Fuera de la ley, no hay democracia, como descubrieron los antiguos desde el Protágoras. La ley era “el complemento indispensable” de la isègoria y la eleutheria -el derecho a la palabra y la libertad que caracterizaban al régimen ateniense- y, en la medida que era su garantía, “la libertad presuponía el estado de derecho” (Romilly). Desde entonces, “la idea de la democracia no puede separarse de la de los derechos” (Touraine). Por eso, hay que Tomarse los derechos en serio , titulaba Dworkin un libro ya clásico. En Roma se le dio una vuelta de tuerca a la idea. Somos siervos de la ley ut liberi esse possumus, escribe Cicerón en su Pro Cluentio. De este modo, se convertía el derecho en el principio de organización política, identificando Libertas con ley, y justicia con derecho positivo, que no a la inversa. El origen de la democracia, pues, es un acuerdo de reglas, iguales para todos los ciudadanos. Un pacto en derecho, en el cual, a mayor participación popular, mayor “imperio de la ley”. El título elegido por el historiador americano, Martin Ostwald, para su trabajo resume la idea: De la soberanía popular a la soberanía de la ley. Un gobierno de leyes, que no de hombres —pedía Madison en El Federalista- porque, explicaba Rousseau, la libertad siempre sigue la misma suerte que las leyes, reina y perece con ellas. Afirmaciones que, sin duda, reverberan casi literalmente reflexiones de los clásicos. Tito Livio, al principio del libro segundo, define el nuevo régimen de libertad, tras la caída de los reyes, por el hecho de que el imperium, el poder, descansa en las leyes, que no en los hombres.

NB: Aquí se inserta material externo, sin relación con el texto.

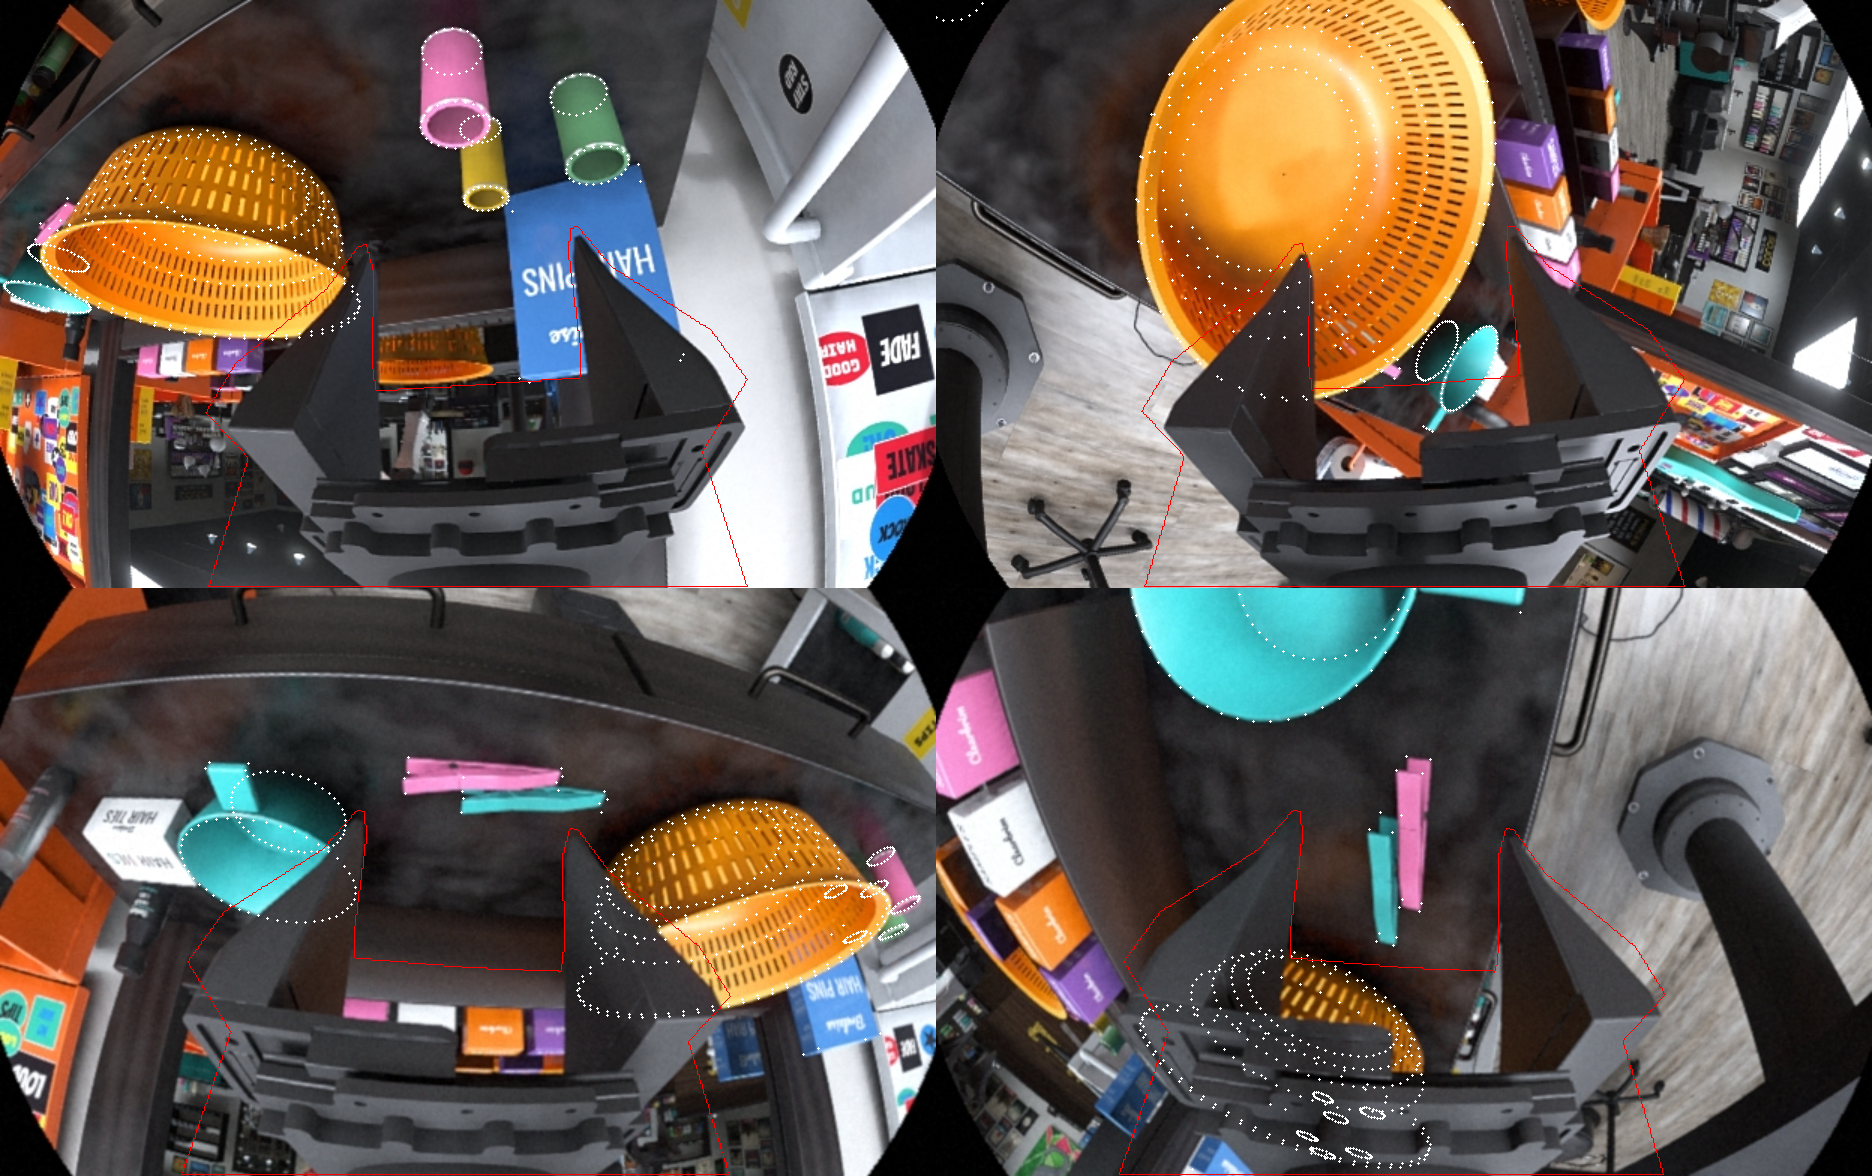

A los efectos, convendría que no confundiéramos, como hicieron nuestros abuelos en 1923, tranquilidad aparente con irrelevancia. El golpe de Estado que nos anuncian en este enero de 2013 podrá revestirse de suavidad en las formas, pero apenas oculta un trasfondo de enorme trascendencia y gravedad. Una aventura cuyo riesgo no se le escapó a don Antonio Maura en un trance parecido, hace ahora noventa años. Cuando el general dio al traste con la Constitución de 1876 en un repiqueteo de morse —que no de un sablazo- y acudió a ver al famoso político mallorquín para pedirle su colaboración, éste le despachó con displicencia, convencido que, con el golpe, se abría “un futuro tenebroso” para el país. “Este hombre está loco —le confesó a su hijo Miguel, futuro ministro de Gobernación de la República- esto es el fin de la Monarquía, vendrá una república, después un gran cataclismo y, luego, los militares otra vez”.
Sin embargo, Alfonso XIII aceptó el telegrama con aire de normalidad y al nuevo Directorio casi con complacencia. Ocho años más tarde estaba en el exilio. Su nieto, el rey don Juan Carlos, no debe recibir ni aceptar un documento que cuestiona su propia legitimidad, en cuanto representante de la soberanía nacional, expresión del conjunto de los ciudadanos españoles, y que, como tal, no es “patrimonio de ninguna familia ni persona”, según se escribía en Cádiz hace dos siglos.